Nemanja Nikolić rozstaje się z Chicago Fire. W Legii przyjęliby go z otwartymi ramionami, ale może być pewien problem

Nemanja Nikolić pożegnał się z kibicami Chicago Fire. W Legii Warszawa z pewnością przyjęliby go teraz z otwartymi ramionami, ale może być pewien problem...

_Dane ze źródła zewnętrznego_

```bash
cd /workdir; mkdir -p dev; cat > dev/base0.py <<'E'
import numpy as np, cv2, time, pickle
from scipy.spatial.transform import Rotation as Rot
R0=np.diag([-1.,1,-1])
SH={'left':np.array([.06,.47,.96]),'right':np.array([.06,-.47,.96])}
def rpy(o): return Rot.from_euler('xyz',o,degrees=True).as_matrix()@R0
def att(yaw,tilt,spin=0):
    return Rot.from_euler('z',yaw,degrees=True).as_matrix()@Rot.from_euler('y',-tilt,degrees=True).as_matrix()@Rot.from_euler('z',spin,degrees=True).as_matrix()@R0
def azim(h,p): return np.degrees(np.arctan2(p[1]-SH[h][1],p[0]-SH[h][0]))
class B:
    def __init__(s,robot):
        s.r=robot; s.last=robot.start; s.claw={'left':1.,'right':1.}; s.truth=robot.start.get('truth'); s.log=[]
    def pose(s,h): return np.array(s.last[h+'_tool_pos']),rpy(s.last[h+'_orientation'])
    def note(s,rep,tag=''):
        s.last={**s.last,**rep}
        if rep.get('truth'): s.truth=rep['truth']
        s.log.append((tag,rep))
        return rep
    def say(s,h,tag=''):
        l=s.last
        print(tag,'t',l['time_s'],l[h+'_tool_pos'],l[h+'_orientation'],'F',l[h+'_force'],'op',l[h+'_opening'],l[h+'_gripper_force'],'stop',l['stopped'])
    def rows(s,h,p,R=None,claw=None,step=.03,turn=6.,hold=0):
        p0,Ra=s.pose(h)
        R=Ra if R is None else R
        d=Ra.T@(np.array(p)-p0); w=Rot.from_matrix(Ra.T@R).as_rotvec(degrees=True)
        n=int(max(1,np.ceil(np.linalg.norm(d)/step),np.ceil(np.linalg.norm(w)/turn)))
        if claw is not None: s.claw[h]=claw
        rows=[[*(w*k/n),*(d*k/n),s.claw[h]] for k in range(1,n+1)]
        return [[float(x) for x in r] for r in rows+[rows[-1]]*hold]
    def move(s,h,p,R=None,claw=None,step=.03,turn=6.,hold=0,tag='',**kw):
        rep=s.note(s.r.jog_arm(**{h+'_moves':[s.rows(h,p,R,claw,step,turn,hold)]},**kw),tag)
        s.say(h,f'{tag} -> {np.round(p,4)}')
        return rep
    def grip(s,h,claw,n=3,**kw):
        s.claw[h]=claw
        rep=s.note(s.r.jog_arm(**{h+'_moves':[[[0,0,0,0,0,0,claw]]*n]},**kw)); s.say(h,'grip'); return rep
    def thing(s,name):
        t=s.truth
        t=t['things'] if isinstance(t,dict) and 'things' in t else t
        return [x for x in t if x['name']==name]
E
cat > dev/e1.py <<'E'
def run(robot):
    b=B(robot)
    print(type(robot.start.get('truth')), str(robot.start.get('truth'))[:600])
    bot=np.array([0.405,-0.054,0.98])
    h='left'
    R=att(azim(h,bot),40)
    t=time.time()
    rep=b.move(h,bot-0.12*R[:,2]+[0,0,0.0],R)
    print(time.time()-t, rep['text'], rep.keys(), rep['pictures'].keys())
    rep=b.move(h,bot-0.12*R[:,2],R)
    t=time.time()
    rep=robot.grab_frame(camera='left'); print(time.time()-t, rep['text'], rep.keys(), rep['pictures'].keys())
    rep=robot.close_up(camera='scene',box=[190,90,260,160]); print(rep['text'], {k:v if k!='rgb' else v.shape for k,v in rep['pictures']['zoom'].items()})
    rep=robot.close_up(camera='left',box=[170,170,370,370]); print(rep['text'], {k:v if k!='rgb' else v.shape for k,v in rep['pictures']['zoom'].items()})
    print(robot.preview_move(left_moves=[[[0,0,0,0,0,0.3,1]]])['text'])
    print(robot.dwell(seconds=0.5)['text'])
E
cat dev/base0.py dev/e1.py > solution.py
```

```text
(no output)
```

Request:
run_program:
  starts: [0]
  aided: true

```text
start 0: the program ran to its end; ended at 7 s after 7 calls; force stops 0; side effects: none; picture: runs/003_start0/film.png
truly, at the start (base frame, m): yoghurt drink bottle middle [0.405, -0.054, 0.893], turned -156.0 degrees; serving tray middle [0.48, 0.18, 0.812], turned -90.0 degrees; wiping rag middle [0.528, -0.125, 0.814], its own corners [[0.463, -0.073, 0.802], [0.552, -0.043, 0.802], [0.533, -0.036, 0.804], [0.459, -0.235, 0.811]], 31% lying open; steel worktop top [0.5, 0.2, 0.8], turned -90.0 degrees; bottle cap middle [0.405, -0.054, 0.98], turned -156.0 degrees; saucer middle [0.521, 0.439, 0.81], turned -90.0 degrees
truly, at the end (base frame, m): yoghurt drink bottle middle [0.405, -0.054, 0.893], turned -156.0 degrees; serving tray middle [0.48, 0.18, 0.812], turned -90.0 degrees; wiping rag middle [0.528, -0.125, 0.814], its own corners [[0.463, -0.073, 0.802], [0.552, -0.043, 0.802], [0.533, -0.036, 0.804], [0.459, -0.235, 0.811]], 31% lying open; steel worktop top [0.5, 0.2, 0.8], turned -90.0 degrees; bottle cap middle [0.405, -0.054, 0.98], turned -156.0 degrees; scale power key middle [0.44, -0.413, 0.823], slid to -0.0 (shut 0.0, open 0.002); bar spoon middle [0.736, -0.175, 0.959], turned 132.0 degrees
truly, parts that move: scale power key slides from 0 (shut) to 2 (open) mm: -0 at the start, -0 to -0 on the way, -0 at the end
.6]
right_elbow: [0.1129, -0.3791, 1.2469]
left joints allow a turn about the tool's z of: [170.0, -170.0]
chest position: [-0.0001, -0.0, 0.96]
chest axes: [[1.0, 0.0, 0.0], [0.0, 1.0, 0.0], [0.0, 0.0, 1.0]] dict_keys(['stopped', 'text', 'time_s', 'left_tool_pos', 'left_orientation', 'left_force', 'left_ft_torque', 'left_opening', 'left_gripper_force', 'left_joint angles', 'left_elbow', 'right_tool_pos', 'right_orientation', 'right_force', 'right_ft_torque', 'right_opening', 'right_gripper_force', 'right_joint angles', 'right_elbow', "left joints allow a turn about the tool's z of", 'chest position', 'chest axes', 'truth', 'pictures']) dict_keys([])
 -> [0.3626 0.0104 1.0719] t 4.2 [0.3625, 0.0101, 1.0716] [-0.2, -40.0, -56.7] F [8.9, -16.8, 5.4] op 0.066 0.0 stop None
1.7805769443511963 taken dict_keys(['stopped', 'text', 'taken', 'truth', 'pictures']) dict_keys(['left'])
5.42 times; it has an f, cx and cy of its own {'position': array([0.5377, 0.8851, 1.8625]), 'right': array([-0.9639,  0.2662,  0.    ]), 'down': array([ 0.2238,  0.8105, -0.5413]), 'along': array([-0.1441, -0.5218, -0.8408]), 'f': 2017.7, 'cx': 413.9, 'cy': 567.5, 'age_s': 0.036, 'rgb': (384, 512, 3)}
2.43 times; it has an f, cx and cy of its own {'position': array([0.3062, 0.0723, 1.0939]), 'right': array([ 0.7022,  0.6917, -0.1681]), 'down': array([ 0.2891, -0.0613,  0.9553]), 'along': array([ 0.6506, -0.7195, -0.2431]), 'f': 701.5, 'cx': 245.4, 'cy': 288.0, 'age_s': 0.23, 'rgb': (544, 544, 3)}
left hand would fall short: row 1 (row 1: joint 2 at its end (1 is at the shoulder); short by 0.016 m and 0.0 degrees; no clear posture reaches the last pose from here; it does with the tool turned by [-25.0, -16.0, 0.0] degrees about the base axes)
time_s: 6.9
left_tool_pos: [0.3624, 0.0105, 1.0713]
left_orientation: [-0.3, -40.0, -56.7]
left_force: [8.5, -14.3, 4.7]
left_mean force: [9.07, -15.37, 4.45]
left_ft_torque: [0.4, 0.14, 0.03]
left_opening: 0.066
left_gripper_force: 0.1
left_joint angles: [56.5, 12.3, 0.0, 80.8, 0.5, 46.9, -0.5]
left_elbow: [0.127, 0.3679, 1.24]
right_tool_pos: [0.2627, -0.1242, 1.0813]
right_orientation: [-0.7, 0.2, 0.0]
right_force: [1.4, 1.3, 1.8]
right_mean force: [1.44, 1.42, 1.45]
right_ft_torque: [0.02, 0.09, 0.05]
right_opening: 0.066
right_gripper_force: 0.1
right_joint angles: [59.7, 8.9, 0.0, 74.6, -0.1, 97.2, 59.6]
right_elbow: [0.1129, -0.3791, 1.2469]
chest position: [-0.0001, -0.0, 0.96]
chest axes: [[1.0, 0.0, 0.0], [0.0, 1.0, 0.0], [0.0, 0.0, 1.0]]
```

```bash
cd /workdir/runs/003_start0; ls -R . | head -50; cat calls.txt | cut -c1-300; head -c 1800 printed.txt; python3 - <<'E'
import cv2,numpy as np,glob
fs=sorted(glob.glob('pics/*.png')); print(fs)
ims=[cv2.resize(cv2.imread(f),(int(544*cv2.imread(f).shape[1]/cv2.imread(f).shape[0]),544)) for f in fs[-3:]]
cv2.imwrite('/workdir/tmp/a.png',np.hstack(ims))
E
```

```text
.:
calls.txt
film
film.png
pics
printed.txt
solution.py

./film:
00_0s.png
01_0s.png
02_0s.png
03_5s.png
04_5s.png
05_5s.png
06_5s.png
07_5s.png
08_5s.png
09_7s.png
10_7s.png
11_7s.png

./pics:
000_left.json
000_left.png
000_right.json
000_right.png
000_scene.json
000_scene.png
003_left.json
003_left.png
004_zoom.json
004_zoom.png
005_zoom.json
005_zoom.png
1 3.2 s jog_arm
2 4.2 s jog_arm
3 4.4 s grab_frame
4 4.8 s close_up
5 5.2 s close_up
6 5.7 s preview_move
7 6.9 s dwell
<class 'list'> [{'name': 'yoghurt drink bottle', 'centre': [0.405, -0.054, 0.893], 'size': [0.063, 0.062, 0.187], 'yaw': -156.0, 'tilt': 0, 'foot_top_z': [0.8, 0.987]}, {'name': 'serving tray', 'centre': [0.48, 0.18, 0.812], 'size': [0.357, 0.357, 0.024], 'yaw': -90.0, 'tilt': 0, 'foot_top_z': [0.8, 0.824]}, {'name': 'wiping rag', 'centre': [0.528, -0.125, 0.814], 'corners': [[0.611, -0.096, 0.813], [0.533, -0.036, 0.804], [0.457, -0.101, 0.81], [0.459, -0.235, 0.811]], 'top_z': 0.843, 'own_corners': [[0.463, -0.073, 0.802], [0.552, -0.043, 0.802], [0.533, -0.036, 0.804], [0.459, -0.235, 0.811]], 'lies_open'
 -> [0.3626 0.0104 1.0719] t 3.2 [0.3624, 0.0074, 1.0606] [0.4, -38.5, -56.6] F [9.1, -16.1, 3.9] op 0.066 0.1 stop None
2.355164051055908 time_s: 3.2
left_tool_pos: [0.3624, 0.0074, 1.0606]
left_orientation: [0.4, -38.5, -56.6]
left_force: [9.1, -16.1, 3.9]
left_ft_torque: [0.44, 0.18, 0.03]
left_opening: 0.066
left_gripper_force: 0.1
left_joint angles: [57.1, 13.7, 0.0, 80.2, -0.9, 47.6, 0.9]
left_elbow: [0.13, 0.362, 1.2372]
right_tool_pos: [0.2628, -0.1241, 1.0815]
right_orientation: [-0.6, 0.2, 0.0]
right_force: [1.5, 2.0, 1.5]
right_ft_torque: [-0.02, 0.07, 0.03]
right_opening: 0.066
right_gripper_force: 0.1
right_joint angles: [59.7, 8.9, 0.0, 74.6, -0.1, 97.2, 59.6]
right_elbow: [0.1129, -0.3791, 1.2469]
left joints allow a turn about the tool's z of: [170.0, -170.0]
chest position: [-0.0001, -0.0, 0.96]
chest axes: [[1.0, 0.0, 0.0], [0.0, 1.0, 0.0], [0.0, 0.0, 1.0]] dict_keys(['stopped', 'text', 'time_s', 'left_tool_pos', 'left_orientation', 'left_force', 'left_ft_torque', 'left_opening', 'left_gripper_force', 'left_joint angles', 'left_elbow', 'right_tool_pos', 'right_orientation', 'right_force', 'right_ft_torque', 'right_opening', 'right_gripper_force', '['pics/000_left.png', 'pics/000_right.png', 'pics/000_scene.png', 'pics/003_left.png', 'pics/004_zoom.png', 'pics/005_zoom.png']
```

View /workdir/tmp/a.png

Nemanja Nikolić nie przedłuży wygasającego 31 grudnia kontraktu z amerykańskim Chicago Fire. Nie wiadomo jeszcze, gdzie zagra od nowego sezonu były napastnik Legii Warszawa. Ale wiadomo, że na Łazienkowskiej z pewnością przyjęliby go z otwartymi ramionami. Może być jednak pewien problem, bo Nikolić w Chicago Fire zarabiał rocznie 1,2 mln dol. netto. Legii nie stać, by przejąć taką pensję. Co prawda najwyższy kontrakt w drużynie należy teraz do Artura Jędrzejczyka (820 tys. euro), ale 32-letni obrońca podpisywał umowę za czasów poprzedniego prezesa (Bogusława Leśnodorskiego). Przy Łazienkowskiej już nikt takich pieniędzy nie płaci.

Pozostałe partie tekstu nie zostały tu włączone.